We are also unfortunately paying for lost years of Economic growth because some in government listened to the bozo Economists that insisted 1 to 1.5% growth is the new normal. When you listen to people like that for 10-12 years it really sucks out a lot of potential value and compounding from your 401k plan, retirement pension, retirement savings, etc. Causing otherwise sane people to openly question if stock plans are worth it. We can never get those lost returns back…which is sad as wel

Your statement does not correspond with reality, never that low, except in Drumpf’s tweets. Starting in 2010, the GDP growth rates were: 2.5%, 1.6%, 2.2%, 1.7%, 2.4%, 2.6% and 1.6% = average 2.1%.

Exactly the plan, politically when you establish a low benchmark like 1 to 1.5% you can point to the above as an outstanding success.

What about Air, Waterways, expressways, rural roads, rural telephone, rural electricity, agriculture, mining, etc ? Don’t just paint rail !
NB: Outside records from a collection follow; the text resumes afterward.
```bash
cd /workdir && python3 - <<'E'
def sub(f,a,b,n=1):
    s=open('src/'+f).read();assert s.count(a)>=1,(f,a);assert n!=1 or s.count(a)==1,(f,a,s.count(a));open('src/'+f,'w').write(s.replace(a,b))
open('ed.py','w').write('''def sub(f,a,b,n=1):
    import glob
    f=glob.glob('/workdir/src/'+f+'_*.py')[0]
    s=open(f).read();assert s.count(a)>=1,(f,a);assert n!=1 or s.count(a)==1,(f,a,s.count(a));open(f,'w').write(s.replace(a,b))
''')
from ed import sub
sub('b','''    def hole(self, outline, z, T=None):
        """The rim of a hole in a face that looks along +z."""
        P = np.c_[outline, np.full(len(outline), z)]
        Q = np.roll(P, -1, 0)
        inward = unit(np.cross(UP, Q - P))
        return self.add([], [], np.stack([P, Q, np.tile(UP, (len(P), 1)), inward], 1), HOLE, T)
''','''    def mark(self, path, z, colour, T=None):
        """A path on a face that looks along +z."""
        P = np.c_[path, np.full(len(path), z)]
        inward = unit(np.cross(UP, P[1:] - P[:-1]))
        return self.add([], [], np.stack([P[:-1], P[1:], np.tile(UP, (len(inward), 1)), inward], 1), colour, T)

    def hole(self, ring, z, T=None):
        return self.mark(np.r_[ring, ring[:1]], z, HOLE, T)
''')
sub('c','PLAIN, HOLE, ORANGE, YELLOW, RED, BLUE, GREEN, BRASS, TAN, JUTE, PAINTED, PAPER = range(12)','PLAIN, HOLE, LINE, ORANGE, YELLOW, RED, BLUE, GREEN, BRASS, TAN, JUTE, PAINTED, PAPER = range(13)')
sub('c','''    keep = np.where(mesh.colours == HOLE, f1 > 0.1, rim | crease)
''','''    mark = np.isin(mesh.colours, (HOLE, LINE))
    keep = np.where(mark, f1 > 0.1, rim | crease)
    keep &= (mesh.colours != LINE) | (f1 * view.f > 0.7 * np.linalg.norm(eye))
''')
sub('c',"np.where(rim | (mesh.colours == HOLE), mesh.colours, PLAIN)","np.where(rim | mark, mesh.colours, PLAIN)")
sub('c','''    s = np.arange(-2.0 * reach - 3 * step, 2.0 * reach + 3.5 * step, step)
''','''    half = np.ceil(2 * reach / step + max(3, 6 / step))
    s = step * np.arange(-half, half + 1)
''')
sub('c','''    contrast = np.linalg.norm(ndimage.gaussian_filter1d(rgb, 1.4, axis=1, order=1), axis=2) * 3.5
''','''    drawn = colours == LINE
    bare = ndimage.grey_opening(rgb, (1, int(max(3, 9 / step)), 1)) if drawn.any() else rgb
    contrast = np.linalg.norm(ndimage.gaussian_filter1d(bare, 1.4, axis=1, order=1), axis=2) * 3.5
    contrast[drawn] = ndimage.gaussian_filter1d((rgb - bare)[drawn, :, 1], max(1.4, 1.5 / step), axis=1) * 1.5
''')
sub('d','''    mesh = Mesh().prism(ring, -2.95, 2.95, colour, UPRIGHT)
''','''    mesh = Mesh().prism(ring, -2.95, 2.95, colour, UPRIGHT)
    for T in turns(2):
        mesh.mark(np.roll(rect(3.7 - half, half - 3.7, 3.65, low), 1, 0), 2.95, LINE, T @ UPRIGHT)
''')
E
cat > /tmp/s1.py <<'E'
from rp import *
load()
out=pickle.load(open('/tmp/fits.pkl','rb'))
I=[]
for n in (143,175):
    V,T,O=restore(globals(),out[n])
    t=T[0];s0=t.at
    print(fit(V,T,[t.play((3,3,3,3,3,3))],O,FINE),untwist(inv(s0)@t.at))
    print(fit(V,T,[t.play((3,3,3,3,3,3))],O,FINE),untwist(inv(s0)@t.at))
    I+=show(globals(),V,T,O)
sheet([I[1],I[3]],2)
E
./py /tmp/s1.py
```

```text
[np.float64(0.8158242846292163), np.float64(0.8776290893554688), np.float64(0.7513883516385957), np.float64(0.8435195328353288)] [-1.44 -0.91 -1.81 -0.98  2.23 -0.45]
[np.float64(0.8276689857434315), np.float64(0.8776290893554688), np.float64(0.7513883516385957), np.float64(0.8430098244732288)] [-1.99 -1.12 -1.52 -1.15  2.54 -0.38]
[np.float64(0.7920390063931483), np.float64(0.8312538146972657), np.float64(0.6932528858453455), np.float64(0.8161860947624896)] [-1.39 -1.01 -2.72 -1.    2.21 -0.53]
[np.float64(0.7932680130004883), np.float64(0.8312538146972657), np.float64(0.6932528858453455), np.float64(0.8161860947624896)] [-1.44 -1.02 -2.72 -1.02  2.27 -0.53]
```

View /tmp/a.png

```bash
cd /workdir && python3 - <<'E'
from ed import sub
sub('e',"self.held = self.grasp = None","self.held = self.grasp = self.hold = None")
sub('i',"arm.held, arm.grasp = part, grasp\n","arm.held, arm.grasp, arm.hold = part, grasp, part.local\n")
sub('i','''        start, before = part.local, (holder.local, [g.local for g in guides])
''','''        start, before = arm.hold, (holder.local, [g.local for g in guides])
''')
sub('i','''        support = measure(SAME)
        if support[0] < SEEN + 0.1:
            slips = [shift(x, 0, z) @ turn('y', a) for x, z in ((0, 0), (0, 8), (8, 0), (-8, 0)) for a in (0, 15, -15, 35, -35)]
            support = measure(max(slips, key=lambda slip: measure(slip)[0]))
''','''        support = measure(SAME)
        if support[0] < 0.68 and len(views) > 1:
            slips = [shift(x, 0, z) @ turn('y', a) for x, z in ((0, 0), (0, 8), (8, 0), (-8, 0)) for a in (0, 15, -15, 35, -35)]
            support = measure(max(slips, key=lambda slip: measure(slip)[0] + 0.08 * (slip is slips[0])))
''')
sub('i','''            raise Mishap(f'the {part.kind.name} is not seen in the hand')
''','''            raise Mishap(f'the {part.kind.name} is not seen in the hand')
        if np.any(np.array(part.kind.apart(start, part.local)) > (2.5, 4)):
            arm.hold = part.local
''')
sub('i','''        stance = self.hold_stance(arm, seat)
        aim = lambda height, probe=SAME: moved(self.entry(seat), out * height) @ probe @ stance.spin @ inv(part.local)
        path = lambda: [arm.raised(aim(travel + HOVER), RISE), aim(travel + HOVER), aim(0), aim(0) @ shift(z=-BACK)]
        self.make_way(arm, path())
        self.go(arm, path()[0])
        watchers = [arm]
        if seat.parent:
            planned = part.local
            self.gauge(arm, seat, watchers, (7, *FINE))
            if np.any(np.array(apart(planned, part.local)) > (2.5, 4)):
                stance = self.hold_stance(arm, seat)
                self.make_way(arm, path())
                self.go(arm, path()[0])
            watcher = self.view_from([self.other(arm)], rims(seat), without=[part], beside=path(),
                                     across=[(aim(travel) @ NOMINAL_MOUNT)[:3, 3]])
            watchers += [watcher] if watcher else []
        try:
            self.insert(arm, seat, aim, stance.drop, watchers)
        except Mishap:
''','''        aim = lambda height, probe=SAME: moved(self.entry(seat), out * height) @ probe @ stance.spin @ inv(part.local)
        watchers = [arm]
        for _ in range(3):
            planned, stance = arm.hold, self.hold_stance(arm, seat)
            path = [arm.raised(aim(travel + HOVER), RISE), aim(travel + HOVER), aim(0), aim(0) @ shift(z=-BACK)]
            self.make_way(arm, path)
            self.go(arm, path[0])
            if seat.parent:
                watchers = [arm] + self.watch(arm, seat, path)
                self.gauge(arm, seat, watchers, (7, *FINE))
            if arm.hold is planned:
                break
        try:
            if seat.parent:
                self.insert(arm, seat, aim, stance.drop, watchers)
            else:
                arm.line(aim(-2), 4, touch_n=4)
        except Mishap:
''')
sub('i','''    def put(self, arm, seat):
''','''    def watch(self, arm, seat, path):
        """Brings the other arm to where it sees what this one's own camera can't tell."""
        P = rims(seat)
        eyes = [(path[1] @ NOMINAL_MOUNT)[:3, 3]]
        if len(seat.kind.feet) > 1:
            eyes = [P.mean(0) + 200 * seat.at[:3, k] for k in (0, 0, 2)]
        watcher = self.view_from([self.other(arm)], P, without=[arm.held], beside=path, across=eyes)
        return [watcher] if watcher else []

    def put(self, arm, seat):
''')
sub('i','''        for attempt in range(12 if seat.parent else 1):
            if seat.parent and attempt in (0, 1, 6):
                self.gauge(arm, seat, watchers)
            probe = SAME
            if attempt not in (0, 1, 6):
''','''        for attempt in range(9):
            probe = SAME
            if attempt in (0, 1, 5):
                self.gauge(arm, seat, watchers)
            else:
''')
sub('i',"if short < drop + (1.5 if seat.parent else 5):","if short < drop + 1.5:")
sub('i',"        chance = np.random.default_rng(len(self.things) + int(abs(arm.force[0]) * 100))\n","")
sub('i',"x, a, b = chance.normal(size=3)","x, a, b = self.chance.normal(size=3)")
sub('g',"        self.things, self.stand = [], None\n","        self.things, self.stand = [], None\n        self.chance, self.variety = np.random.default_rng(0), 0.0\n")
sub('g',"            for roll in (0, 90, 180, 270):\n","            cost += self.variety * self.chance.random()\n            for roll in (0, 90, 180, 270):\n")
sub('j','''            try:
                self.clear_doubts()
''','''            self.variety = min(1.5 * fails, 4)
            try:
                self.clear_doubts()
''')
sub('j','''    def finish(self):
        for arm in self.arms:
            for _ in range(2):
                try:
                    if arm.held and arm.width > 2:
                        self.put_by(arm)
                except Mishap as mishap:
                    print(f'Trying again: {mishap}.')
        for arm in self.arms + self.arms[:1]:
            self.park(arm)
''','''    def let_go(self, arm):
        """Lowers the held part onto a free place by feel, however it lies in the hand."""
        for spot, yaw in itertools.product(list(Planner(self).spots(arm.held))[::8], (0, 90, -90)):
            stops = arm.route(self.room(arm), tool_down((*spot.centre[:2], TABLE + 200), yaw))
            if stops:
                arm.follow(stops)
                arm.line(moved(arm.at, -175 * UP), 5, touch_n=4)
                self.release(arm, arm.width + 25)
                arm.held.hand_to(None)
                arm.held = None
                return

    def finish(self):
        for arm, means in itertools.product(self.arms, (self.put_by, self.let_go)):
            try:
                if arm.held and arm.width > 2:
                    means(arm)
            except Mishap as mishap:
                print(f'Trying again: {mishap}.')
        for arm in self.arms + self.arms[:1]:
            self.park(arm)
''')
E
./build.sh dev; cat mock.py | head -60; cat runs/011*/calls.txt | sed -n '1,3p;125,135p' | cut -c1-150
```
These are national GDP changes, as per the Bureau of Economic Analysis, adjusted for 2009 constant dollars, which takes out inflation. They are the real growth rates as opposed to the nominal growth rates, which were noticeably higher.

Thank you! What would the nominal growth rates be, although I’m sure CMStPnP won’t admit his error even then.

So who are those “Bozo economists” CMStPnP? Citation?

According to the BEA numbers, which can be downloaded from the U.S. Commerce Department, Bureau of Economic Analysis, the nominal growth rates between 2010 and 2016 ranged from a high of 4.2 in 2014 to a low of 3.0 in 2016. By my spreadsheet calculations the mean was 3.7 and the standard deviation was .4.